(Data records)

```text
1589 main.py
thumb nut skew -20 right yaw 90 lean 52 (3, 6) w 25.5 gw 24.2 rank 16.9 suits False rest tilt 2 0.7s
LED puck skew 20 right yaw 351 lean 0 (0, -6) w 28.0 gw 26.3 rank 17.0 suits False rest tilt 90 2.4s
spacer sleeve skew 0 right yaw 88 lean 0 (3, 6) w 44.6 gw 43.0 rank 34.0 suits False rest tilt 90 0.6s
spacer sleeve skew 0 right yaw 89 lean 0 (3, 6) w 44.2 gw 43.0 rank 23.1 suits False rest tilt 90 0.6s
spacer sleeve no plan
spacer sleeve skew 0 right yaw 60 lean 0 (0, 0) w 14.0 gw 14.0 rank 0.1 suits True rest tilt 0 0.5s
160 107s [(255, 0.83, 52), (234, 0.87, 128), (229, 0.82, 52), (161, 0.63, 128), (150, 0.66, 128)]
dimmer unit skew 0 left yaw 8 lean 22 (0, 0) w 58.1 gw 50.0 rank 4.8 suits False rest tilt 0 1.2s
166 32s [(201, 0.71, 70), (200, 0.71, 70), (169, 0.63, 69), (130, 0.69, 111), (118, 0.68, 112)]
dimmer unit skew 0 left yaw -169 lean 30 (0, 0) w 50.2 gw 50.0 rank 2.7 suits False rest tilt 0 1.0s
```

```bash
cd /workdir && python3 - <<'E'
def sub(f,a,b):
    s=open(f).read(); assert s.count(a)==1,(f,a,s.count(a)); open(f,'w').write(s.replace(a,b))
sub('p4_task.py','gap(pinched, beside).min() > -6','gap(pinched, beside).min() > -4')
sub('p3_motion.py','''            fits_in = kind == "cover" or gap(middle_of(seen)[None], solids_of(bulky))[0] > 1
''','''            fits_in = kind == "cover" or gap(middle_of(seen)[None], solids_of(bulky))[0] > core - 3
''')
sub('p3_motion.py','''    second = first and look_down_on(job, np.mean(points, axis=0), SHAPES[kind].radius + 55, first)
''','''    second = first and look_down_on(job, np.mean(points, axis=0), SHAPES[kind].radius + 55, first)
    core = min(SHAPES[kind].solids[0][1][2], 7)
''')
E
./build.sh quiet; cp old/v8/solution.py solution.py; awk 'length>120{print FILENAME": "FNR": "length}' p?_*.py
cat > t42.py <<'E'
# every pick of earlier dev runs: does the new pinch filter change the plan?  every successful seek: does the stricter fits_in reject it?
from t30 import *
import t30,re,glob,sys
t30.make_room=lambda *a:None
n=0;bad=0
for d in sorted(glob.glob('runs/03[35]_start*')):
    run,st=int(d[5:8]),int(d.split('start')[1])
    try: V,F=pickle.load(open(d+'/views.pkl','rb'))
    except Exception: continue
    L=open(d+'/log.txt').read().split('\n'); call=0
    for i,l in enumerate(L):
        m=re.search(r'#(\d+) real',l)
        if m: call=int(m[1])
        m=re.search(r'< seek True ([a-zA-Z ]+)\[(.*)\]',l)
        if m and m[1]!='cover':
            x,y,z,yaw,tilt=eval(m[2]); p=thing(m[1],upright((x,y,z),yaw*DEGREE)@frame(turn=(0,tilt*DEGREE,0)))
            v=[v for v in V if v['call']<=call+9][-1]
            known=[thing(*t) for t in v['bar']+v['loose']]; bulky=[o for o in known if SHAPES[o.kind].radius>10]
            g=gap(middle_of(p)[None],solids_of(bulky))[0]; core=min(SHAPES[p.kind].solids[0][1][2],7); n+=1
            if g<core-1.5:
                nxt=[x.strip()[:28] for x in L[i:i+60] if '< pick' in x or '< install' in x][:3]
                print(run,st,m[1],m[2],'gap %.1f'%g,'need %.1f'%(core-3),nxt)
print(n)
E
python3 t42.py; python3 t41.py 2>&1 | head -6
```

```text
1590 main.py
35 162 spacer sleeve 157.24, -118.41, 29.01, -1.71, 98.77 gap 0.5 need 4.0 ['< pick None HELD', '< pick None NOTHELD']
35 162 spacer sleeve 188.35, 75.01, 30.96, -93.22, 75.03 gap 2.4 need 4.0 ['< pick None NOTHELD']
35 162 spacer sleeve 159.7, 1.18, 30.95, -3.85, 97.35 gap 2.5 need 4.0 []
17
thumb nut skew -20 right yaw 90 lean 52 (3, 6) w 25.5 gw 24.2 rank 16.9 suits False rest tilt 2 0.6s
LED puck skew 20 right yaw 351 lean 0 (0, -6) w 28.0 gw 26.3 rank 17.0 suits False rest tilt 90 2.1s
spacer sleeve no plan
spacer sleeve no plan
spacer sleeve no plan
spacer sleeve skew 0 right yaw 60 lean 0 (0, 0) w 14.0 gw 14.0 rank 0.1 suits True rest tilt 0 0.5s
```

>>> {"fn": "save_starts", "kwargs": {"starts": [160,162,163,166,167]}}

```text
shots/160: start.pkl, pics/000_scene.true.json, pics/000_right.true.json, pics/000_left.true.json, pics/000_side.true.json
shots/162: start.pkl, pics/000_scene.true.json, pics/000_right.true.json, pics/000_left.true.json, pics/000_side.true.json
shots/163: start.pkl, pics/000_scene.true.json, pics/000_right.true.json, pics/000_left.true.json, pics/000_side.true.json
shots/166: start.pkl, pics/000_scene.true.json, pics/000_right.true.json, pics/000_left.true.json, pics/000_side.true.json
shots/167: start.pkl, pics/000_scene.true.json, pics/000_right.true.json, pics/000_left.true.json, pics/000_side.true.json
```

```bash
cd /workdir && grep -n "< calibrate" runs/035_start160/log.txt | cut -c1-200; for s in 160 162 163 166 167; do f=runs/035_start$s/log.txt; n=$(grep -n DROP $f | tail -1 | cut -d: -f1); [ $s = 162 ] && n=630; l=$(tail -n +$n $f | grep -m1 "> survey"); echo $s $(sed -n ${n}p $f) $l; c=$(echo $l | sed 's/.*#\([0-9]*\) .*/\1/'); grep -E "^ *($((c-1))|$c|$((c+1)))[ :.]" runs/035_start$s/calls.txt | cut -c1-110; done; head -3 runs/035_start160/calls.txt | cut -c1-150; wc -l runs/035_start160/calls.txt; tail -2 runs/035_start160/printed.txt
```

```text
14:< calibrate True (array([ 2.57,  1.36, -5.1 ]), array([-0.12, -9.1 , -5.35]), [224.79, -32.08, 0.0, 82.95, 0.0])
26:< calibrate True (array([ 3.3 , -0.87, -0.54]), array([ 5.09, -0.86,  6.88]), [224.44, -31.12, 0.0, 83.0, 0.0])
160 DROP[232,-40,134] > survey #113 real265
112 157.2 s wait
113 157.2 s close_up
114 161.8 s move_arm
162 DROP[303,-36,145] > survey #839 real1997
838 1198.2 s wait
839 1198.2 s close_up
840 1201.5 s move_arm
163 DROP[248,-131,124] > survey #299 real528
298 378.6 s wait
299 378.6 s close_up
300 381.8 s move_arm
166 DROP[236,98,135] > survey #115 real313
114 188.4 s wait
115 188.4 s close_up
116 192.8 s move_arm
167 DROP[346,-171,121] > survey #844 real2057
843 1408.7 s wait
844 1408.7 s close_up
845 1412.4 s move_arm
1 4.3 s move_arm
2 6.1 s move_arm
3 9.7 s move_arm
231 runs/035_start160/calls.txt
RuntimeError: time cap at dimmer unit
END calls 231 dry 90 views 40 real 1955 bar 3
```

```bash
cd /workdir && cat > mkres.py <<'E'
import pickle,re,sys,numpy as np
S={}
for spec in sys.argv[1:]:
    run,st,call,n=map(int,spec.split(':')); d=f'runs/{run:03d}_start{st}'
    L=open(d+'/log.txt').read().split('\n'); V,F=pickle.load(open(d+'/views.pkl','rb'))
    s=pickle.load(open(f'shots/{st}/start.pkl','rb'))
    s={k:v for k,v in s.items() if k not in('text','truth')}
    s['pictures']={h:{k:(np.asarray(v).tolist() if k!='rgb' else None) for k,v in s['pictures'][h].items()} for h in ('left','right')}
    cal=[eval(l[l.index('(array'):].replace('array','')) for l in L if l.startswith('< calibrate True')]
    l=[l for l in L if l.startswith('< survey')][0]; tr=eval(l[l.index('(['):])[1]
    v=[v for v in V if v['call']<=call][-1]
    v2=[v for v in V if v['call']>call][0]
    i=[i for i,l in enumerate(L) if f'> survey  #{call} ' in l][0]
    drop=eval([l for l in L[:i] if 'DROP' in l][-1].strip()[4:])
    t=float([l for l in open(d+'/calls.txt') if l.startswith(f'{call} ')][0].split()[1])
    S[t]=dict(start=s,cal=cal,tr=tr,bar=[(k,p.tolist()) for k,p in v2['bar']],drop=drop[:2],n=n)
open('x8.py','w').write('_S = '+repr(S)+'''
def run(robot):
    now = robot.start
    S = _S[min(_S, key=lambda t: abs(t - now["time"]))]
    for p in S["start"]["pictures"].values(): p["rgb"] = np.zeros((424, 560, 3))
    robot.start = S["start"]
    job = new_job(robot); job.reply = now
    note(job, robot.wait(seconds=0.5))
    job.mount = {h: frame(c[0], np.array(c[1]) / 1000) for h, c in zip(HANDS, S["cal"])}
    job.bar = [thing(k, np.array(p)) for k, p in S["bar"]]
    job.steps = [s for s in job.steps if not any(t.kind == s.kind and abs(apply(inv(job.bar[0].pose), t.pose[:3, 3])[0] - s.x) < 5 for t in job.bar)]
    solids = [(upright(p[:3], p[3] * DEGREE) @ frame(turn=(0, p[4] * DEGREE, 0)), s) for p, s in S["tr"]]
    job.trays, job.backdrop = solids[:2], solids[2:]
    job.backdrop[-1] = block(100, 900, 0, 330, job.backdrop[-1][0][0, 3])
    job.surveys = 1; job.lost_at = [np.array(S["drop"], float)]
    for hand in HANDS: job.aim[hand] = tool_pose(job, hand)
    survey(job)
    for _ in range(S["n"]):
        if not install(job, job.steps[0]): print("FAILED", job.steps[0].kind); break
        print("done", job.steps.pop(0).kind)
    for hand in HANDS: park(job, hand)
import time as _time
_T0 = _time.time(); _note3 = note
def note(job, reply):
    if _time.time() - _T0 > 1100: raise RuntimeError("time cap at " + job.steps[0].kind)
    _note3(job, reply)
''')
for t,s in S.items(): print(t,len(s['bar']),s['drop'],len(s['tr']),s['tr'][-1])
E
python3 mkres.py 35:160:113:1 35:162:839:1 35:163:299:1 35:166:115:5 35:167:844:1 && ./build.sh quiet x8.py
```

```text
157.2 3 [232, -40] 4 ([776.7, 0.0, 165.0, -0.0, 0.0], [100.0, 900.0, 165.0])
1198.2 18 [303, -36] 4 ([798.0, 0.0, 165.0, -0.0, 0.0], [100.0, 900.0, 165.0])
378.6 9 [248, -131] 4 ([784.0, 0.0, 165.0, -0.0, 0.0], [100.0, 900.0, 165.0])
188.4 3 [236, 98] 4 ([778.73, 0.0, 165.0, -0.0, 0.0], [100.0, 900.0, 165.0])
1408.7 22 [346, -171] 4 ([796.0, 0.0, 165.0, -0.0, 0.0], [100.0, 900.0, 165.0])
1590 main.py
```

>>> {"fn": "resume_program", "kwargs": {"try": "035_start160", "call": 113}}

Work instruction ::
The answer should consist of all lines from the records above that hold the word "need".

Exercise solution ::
                print(run,st,m[1],m[2],'gap %.1f'%g,'need %.1f'%(core-3),nxt)
35 162 spacer sleeve 157.24, -118.41, 29.01, -1.71, 98.77 gap 0.5 need 4.0 ['< pick None HELD', '< pick None NOTHELD']
35 162 spacer sleeve 188.35, 75.01, 30.96, -93.22, 75.03 gap 2.4 need 4.0 ['< pick None NOTHELD']
35 162 spacer sleeve 159.7, 1.18, 30.95, -3.85, 97.35 gap 2.5 need 4.0 []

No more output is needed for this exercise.